The alert concerned was simply a transmission on a frequency of 121.5 MHz, one of the internationally recognised distress frequencies. Devices called Emergency Position-Indicating Rescue Beacons (EPIRBs) use this, and other frequencies (406.1 MHz for civil and 243.0 MHz for military emergencies) to alert an international network of Search and Rescue satellites (SAR-SATs) when a vessel is in distress. The various satellites which monitor this frequency can pin-point to within an accuracy of about 20km, the location of any transmission, over an area comprising about 60% of the surface of the earth. The unintentional radiation from the set-top box would therefore have triggered the satellites (which believed it was a distress beacon) to alert ground stations to the signal. The fact that the set-top box concerned was located in Plymouth, a busy naval town as opposed to in the middle of the English countryside would have further alarmed the coastguard (as boats in distress surrounded by miles of farmland would be rather suspicious).
The story continues to say that officials tracked down the source of the interference and knocked, antennas in hand, on the door of the poor unsuspecting lady whose box was at fault. She clearly thought she had been tracked down for television licence evasion, though why she would think this if she had a licence is rather confusing.
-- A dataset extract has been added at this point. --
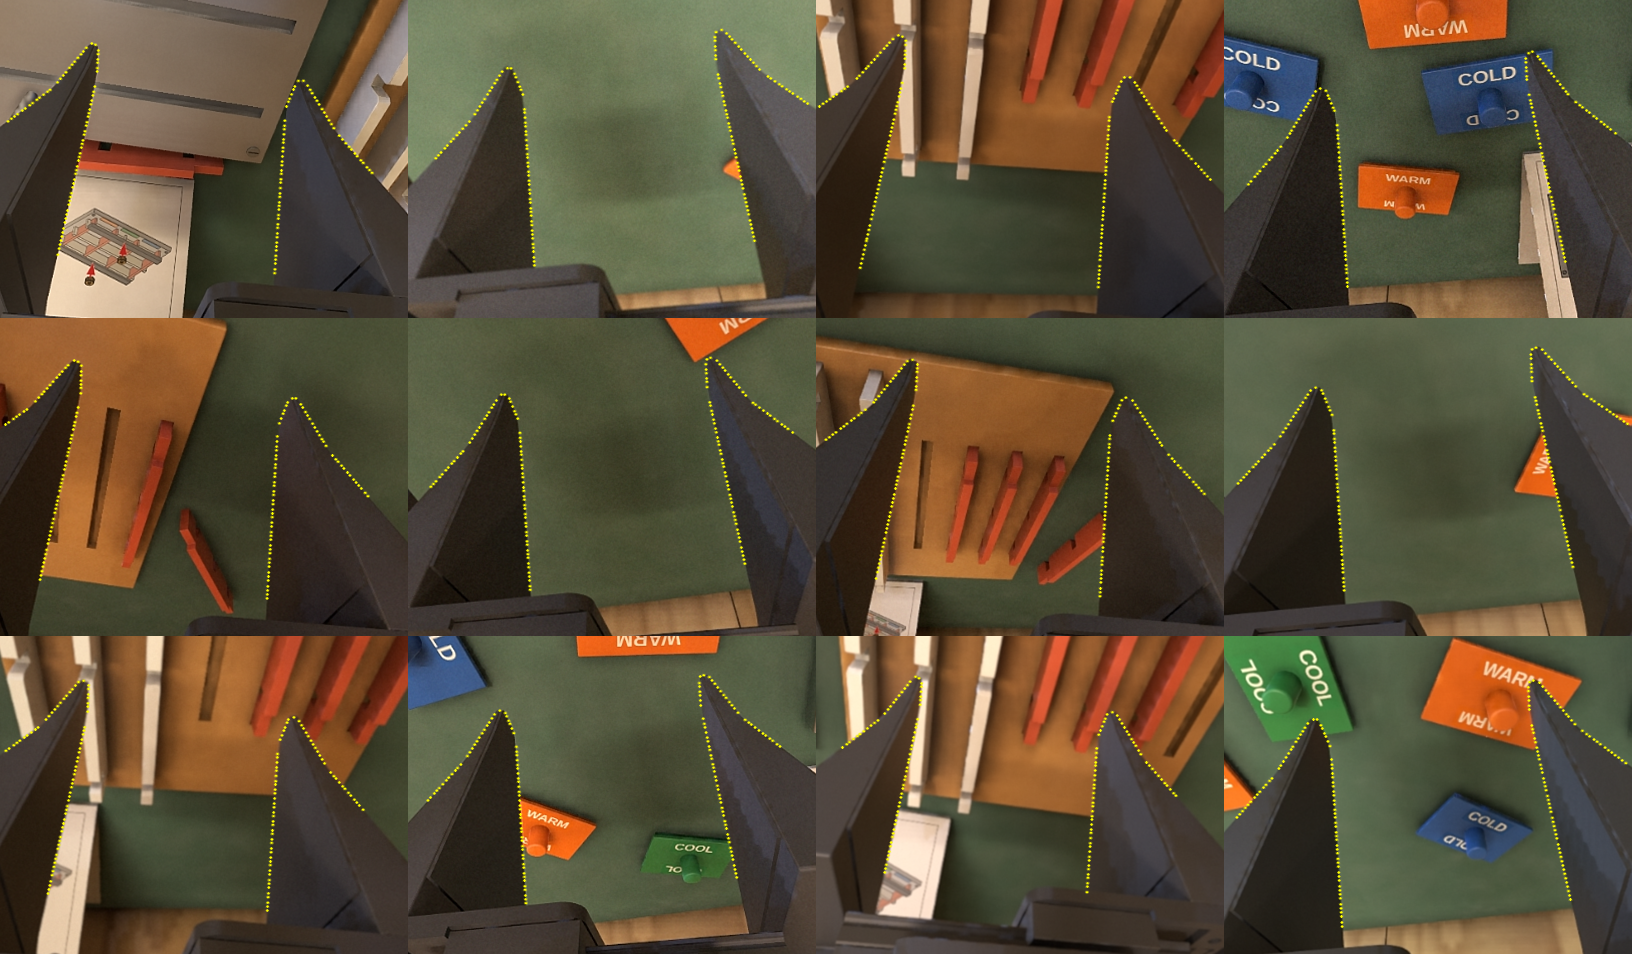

Obviously the signals were strong enough to merit intervention from the authorities, who took the action of tracking and closing down the problem rather than allowing it to continue.
Two things are surprising about this story. Firstly, the fact that the transmissions from the set-top box were strong enough to raise the alert with the satellite network. EPIRBs operating on 121.5 MHz typically use a power of 50mW or more. The malfunction of the set-top box must have caused some device within the box to oscillate and these oscillations were then radiated back through the TV antenna or the down-lead. To get a 50mW signal in such circumstances, however, is pretty good going. Even a well designed VHF oscillator would struggle to provide a stable 50mW of power on a fixed frequency without drifting as the oscillator got warmer or cooler. And given the poor performance of the antenna at these frequencies, it is likely that the power generated by the set-top box would need to be significantly more than this. It is no surprise that a ground-based search was also able to track down the signal! It is worrying in many ways that this is the case. Had the transmission been on a different frequency (for example 121.9 MHz) it would have interfered with air-traffic control (in this case at Heathrow airport). Such events do regularly occur, however there are no satellites that can pin-point the location of the transmission and many go unchecked.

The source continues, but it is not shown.